Ninguno de los dos términos tiene cabida en una sociedad libre. Palabras como «traición» y «sedición» se basan ambas en la idea de que los miembros de la sociedad pueden traicionar de algún modo al régimen, y que el mantenimiento del régimen es algo que todo el mundo debería valorar. Peor aún, el uso de estos términos sugiere que el usuario cree que los culpables de traición o sedición deberían estar sujetos a penas más duras porque sus actos «sediciosos» se cometieron contra personas muy especiales que trabajan para un régimen.
En una sociedad libre, sin embargo, se reconoce que nadie «debe» al gobierno lealtad o aprobación. En una sociedad libre, los agentes del gobierno, como los soldados de EEUU o la policía del Capitolio, no son personas especiales que merezcan protecciones legales especiales más allá de las que recibiría cualquier ciudadano particular. En una sociedad libre, lo que un día es traición no lo es de repente al día siguiente porque haya personas diferentes en el poder.
Por desgracia, la traición y la sedición (de diversos tipos) son delitos perseguibles desde hace mucho tiempo en la legislación federal. Además, la mayoría de las constituciones y leyes estatales contienen sus propias disposiciones para perseguir estos «delitos», acompañadas de penas a menudo severas. Estas leyes —a cualquier nivel de gobierno— no son necesarias ni prudentes, y existen principalmente para aumentar los poderes que los regímenes tienen sobre sus desventurados pagadores de impuestos y súbditos.

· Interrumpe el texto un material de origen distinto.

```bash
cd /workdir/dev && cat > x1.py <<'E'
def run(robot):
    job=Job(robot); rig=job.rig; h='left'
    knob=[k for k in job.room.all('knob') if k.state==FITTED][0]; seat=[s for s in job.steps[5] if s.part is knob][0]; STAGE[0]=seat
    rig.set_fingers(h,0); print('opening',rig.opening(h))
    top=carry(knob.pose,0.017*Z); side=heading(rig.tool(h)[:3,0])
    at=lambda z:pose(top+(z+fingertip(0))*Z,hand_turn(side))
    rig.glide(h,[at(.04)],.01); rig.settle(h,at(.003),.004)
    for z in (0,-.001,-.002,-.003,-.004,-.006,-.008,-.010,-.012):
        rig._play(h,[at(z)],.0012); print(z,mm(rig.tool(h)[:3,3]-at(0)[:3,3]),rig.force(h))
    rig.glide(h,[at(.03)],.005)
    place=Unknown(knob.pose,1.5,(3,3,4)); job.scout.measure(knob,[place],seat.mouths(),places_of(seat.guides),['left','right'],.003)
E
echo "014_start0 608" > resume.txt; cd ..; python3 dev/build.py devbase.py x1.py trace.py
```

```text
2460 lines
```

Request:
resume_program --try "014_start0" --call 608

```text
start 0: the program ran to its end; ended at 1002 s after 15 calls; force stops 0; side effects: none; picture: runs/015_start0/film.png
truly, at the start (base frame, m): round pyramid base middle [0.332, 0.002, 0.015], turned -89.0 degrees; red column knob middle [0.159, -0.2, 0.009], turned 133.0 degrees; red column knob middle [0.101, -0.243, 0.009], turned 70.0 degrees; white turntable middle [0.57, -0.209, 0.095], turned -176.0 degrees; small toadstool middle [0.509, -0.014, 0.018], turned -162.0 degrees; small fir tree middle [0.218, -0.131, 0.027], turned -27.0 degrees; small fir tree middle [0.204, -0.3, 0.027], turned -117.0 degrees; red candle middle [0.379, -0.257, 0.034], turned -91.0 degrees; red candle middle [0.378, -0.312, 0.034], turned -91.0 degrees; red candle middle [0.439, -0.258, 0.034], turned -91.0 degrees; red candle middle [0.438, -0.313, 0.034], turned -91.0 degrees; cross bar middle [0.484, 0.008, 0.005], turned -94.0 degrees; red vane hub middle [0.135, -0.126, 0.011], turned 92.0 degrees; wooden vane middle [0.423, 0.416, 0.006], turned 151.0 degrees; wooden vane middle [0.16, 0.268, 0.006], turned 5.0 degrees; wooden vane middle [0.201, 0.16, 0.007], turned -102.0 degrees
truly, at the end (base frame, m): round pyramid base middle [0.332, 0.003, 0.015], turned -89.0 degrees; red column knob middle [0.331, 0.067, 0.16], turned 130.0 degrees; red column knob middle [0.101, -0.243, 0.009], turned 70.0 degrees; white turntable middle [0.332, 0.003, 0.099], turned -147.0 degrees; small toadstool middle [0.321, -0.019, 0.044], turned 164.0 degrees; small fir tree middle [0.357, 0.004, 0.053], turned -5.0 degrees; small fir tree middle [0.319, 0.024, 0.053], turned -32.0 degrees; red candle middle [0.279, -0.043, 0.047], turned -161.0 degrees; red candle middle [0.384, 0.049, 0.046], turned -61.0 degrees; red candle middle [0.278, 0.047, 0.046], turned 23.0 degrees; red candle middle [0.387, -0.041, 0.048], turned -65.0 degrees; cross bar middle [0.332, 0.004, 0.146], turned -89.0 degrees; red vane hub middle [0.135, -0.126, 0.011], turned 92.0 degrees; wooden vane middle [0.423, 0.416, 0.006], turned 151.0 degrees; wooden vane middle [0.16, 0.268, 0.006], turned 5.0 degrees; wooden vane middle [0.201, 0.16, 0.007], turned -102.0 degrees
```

Ha llegado el momento de abolir por completo la traición y la sedición de las cortes y las constituciones de América.
Los ciudadanos no deben nada al régimen
Términos como «traición» y «traidor» perpetúan el mito de que los americanos le deben algo al régimen, o que el monopolio coercitivo del régimen se basa de algún modo en un acuerdo libre y voluntario —un «contrato social» imaginario— entre el régimen y quienes viven bajo él.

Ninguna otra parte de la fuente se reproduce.